When sending images or other attachments, users often want to include text to convey additional information. Most chat platforms offer media captions as a first-class feature, allowing users to choose the attachment and write text, then send both together in one message.

Matrix currently does not enable this on the protocol level: at best, clients can emulate the behavior by sending two messages quickly; at worst, the user has to do that manually. Sending separate messages means it's possible for the second message to be delayed or lost if something goes wrong.

Proposal

This proposal allows the filename field from m.file, and the format and formatted_body fields from m.text for all media msgtypes (m.image, m.audio, m.video, m.file).
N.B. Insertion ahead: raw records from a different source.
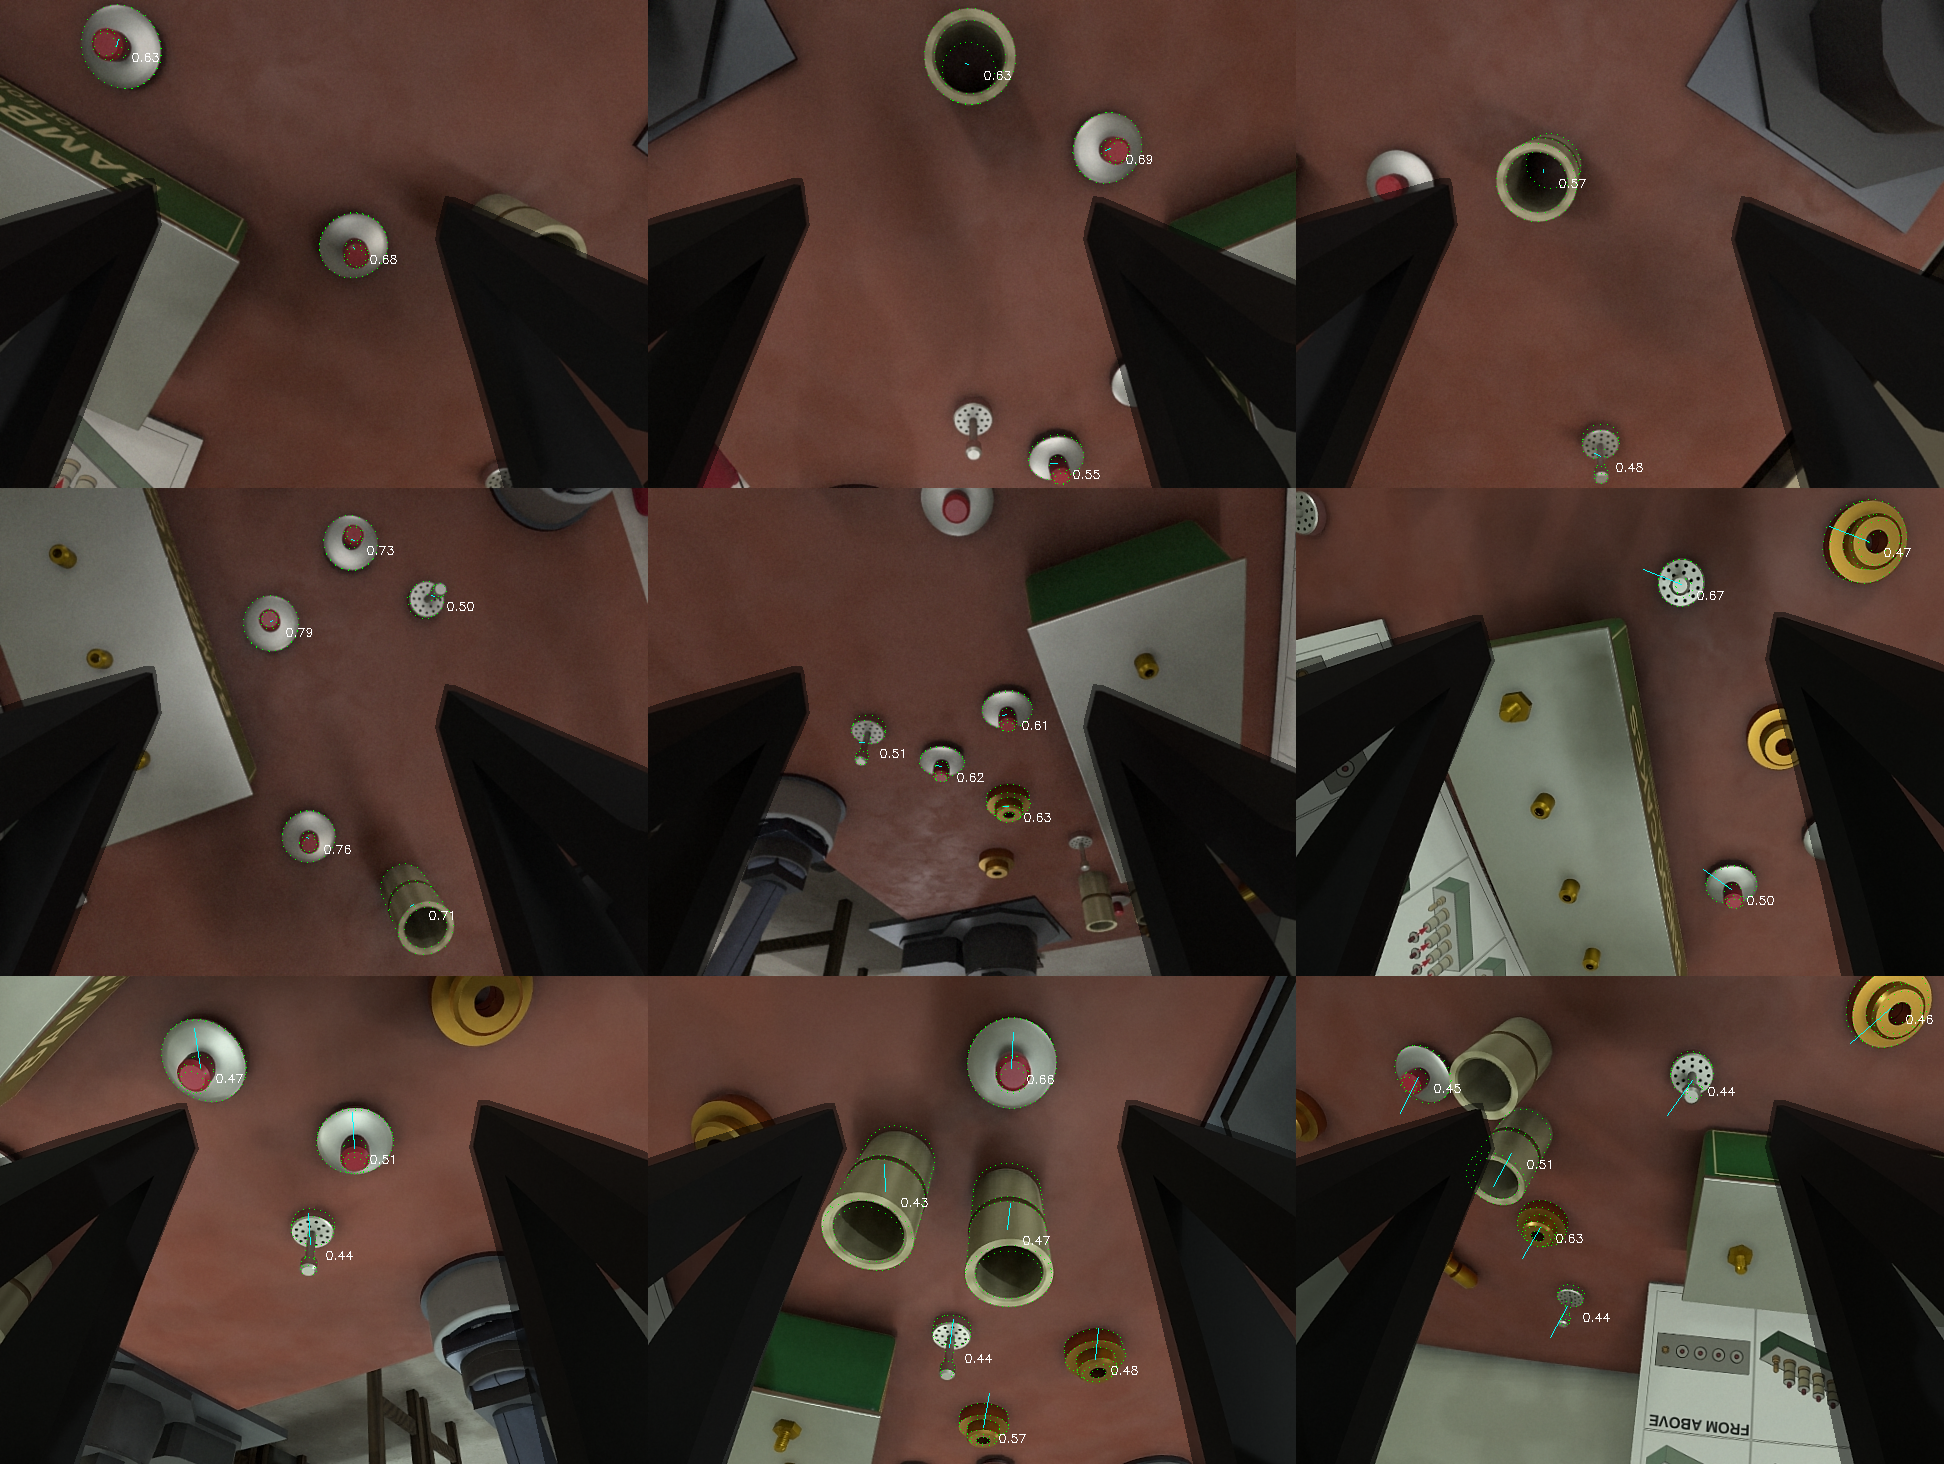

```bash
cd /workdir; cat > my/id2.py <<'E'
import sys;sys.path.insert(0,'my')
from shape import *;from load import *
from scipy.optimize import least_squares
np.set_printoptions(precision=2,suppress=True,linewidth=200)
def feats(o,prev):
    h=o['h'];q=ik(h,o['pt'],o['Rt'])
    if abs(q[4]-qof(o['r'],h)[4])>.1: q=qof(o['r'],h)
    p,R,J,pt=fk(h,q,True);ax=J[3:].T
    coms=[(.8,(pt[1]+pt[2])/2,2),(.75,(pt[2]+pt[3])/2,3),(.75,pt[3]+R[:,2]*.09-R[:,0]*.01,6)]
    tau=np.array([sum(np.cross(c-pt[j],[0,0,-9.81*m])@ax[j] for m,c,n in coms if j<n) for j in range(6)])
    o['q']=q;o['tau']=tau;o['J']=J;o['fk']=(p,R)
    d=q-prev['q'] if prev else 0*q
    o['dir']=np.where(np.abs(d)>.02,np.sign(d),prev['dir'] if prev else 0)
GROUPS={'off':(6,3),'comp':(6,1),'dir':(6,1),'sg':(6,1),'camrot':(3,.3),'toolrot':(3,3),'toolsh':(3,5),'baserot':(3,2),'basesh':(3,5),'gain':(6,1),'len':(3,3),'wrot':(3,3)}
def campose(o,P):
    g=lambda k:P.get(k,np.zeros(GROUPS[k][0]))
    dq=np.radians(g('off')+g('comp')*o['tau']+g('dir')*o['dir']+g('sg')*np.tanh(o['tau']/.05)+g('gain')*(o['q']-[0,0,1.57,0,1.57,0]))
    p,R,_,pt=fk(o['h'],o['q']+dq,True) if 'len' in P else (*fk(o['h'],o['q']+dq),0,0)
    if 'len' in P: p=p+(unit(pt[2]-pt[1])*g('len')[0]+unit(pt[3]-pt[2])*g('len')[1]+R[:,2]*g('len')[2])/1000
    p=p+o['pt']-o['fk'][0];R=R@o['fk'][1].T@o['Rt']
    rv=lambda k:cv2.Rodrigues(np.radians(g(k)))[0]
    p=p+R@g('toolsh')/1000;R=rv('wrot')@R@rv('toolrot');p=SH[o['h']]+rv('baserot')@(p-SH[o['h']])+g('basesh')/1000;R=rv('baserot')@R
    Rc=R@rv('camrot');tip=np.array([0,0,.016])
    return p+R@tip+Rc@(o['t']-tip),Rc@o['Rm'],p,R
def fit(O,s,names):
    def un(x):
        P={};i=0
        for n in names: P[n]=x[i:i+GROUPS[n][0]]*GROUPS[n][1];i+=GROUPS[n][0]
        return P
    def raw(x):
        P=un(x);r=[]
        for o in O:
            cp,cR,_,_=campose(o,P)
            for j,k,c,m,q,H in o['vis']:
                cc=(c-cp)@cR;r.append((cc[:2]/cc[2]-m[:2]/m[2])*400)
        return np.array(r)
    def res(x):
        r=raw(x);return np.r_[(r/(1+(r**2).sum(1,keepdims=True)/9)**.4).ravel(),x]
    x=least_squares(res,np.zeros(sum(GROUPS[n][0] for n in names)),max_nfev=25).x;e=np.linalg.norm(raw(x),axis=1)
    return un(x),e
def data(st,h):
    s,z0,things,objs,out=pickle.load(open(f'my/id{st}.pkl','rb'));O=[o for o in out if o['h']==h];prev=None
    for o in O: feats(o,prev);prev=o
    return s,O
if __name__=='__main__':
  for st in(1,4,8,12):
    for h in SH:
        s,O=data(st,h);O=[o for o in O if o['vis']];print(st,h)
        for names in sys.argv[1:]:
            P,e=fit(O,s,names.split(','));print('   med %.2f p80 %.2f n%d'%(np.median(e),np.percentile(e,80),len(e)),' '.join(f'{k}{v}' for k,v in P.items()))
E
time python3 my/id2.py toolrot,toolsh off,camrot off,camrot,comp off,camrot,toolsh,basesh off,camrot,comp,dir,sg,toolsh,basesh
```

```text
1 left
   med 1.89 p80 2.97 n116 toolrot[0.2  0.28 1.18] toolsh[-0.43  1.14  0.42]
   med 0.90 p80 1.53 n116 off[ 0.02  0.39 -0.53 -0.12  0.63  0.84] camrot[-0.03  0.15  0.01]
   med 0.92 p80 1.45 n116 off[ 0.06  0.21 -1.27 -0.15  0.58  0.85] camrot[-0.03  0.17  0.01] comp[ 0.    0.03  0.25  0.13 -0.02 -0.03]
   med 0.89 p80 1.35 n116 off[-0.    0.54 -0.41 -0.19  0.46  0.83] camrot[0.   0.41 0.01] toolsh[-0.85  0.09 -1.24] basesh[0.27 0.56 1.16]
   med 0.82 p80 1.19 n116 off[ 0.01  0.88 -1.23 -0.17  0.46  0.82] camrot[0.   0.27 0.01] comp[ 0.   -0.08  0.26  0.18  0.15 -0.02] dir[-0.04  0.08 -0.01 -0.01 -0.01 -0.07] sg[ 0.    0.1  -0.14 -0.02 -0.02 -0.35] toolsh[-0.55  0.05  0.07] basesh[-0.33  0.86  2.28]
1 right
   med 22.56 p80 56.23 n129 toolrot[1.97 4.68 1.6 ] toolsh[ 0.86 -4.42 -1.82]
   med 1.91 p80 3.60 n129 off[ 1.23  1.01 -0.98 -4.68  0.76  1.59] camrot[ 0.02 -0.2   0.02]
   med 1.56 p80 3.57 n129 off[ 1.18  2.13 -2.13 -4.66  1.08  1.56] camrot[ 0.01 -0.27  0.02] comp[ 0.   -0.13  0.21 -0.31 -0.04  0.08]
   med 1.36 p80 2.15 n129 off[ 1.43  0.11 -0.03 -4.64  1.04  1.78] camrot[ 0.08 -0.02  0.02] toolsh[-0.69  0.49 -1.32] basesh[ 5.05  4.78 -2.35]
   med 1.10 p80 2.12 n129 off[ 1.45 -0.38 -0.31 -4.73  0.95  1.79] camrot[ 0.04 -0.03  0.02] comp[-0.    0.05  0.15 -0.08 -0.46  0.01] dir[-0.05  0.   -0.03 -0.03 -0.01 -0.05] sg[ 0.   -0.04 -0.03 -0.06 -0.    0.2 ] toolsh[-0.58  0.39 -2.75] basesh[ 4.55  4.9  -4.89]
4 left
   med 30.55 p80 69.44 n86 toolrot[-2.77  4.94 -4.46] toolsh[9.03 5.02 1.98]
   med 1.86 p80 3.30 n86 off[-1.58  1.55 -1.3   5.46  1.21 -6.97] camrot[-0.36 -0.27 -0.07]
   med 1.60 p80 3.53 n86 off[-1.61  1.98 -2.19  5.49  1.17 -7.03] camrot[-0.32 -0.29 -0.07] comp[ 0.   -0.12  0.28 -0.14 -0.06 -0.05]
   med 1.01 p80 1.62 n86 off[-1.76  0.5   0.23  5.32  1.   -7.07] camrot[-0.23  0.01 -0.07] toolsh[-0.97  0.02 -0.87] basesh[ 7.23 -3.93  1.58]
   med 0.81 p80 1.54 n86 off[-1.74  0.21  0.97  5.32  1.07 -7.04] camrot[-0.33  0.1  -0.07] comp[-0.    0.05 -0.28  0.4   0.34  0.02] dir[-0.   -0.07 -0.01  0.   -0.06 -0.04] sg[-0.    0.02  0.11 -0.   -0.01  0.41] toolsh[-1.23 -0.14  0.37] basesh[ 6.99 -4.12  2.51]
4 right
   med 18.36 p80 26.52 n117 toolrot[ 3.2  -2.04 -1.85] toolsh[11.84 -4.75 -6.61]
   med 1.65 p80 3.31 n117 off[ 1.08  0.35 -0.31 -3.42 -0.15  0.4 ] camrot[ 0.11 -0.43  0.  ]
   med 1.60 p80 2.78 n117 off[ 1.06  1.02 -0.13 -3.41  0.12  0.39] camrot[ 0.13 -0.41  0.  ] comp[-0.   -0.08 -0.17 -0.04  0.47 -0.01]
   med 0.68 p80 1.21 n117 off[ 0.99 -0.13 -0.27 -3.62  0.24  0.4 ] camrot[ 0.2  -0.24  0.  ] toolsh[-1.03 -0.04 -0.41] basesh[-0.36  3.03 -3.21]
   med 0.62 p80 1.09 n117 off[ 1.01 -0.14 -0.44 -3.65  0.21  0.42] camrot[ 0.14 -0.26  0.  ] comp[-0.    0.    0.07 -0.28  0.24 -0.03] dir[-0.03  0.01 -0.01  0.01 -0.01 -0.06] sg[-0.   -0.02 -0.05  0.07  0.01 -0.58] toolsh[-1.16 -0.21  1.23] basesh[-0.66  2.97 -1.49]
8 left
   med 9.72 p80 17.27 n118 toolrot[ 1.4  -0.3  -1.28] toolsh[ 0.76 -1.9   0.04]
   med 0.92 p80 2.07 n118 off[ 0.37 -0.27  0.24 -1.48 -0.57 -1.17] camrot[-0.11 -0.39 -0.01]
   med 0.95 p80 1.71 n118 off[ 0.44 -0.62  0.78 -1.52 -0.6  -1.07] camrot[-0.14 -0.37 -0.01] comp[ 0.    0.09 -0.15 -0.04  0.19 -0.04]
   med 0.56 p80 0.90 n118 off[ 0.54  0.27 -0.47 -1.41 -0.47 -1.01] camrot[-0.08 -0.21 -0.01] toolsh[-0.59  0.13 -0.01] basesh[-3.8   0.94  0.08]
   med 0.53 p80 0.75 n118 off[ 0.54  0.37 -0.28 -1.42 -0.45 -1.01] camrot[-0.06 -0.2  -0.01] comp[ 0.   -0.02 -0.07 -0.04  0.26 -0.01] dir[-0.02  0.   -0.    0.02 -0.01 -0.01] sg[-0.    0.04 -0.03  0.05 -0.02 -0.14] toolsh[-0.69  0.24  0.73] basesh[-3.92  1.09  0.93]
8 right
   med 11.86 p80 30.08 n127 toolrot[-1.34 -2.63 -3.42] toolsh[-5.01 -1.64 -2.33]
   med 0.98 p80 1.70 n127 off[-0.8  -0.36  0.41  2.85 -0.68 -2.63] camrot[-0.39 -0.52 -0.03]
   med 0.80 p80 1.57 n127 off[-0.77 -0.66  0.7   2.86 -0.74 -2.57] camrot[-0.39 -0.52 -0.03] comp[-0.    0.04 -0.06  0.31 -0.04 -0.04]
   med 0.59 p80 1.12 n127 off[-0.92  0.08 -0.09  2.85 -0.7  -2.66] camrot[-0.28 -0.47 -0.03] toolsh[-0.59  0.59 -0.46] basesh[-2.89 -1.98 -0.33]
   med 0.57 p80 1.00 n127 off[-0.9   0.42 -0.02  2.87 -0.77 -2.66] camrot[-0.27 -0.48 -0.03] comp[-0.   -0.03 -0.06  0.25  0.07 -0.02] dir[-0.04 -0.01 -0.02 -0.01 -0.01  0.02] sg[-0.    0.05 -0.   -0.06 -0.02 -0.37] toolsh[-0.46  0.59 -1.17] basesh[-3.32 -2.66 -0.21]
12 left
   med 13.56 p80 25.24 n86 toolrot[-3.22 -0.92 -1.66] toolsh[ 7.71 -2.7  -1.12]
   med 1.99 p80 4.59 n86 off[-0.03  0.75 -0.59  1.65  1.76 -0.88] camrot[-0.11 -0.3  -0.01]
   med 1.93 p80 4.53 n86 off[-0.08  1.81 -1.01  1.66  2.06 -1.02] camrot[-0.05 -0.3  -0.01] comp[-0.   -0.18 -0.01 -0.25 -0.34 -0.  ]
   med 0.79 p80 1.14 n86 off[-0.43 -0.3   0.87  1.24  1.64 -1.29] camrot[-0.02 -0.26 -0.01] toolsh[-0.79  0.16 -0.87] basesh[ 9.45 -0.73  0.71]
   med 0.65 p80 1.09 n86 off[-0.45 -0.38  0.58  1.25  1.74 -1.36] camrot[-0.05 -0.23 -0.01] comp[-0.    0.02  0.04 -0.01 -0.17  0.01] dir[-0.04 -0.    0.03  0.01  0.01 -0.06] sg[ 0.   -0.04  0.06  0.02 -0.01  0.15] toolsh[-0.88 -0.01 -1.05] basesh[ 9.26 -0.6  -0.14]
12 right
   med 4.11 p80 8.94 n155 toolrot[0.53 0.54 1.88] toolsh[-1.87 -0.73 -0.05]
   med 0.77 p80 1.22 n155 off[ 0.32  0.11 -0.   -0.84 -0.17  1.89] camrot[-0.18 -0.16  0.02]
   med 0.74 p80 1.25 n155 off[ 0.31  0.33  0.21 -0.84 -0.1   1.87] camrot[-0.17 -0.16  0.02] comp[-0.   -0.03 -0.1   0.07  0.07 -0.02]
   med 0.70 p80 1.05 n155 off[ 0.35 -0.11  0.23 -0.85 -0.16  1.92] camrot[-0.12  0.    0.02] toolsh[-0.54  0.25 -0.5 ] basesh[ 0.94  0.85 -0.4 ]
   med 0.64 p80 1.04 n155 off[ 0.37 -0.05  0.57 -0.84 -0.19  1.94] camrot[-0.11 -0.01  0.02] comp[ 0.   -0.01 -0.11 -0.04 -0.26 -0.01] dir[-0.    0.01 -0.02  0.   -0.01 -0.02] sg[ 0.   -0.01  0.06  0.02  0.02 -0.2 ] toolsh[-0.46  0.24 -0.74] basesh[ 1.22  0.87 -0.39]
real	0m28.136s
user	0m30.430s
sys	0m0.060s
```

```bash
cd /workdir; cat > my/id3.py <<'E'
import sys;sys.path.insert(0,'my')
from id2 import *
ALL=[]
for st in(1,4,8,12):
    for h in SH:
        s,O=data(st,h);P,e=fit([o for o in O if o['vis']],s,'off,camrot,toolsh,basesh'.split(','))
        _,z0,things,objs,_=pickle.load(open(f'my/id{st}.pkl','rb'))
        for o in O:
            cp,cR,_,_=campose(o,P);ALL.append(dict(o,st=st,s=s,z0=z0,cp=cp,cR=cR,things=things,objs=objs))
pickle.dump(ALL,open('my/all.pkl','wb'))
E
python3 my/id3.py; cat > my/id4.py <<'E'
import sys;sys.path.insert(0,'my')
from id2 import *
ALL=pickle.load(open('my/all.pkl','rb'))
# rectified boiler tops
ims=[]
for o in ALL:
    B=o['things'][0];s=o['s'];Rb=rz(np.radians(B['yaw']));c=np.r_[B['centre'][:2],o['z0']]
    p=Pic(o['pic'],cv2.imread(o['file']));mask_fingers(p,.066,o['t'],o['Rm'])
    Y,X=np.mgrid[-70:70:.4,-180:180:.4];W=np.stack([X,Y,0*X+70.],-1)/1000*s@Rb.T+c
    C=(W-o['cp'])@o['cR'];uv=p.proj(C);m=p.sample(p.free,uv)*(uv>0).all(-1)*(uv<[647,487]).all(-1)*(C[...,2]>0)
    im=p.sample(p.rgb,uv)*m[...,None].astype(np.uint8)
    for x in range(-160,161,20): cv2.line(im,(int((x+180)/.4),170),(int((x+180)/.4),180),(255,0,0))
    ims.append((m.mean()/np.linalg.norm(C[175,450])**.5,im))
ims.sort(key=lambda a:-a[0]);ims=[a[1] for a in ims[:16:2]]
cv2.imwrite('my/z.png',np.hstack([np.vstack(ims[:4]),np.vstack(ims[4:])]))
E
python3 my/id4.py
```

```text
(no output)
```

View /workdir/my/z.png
This proposal does not affect the m.location msgtype, nor the separate m.sticker event type: stickers already use body as a description, and locations don't have file names.

If the filename field is present in a media message, clients should treat body as a caption instead of a file name. If the format/formatted_body fields are present in addition to filename and body, then they should take priority as the caption text. Formatted text in media captions is rendered the same way as formatted text in m.text messages.

The current spec is somewhat ambiguous as to how body should be handled and the definition varies across different message types. The current spec for m.image describes body as

A textual representation of the image. This could be the alt text of the image, the filename of the image, or some kind of content description for accessibility e.g. image attachment.

while m.audio describes it as

A description of the audio e.g. Bee Gees - Stayin Alive, or some kind of content description for accessibility e.g. audio attachment.

In practice, clients (or at least Element) use it as the file name. As a part of adding captions, the body field for all media message types is explicitly defined to be used as the file name when the filename field is not present.

For m.file messages, the current (v1.9) spec confusingly defines filename as "The original filename of the uploaded file" and simultaneously recommends that body is "the filename of the original upload", effectively saying both fields should have the file name. In order to avoid (old) messages with both fields being misinterpreted as having captions, the body field should not be used as a caption when it's equal to filename.

Examples

Image with caption
{
    "msgtype": "m.image",
    "url": "mxc://maunium.net/HaIrXlnKfEEHvMNKzuExiYlv",
    "filename": "cat.jpeg",
    "body": "this is a cat picture :3",
    "info": {
        "w": 479,
        "h": 640,
        "mimetype": "image/jpeg",
        "size": 27253
    },
    "m.mentions": {}
}
File with formatted caption
{
    "msgtype": "m.file",
    "url": "mxc://maunium.net/TizWsLhHfDCETKRXdDwHoAGn",
    "filename": "hello.txt",
    "body": "this caption is longer than the file itself 🤔",
    "format": "org.matrix.custom.html",
    "formatted_body": "this <strong>caption</strong> is longer than the file itself 🤔",
    "info": {
        "mimetype": "text/plain",
        "size": 14
    },
    "m.mentions": {}
}

Summary

  • filename is defined for all media msgtypes.
  • body is defined to be a caption when filename is present and not equal to body.
    • format and formatted_body are allowed as well for formatted captions.
  • body is defined to be the file name when filename is not present.

Potential issues

In clients that don't show the file name anywhere, the caption would not be visible at all. However, extensible events would run into the same issue. Clients having captions implemented beforehand may even help eventually implementing extensible events.

Old clients may default to using the caption as the file name when the user wants to download a file, which will be somewhat weird UX.

Alternatives

MSC2529

MSC2529 would allow existing clients to render captions without any changes, but the use of relations makes implementation more difficult, especially for bridges. It would require either waiting a predefined amount of time for the caption to come through, or editing the message on the target platform (if edits are supported).

The format proposed by MSC2529 would also make it technically possible to use other message types as captions without changing the format of the events, which is not possible with this proposal.

Extensible events

Like MSC2529, this would be obsoleted by extensible events. However, fully switching to extensible events requires significantly more implementation work, and it may take years for the necessary time to be allocated for that.

Security considerations

This proposal doesn't involve any security-sensitive components.

Unstable prefix

The fields being added already exist in other msgtypes, so unstable prefixes don't seem necessary. Additionally, using body as a caption could already be considered spec-compliant due to the ambiguous definition of the field, and only adding unstable prefixes for the other fields would be silly.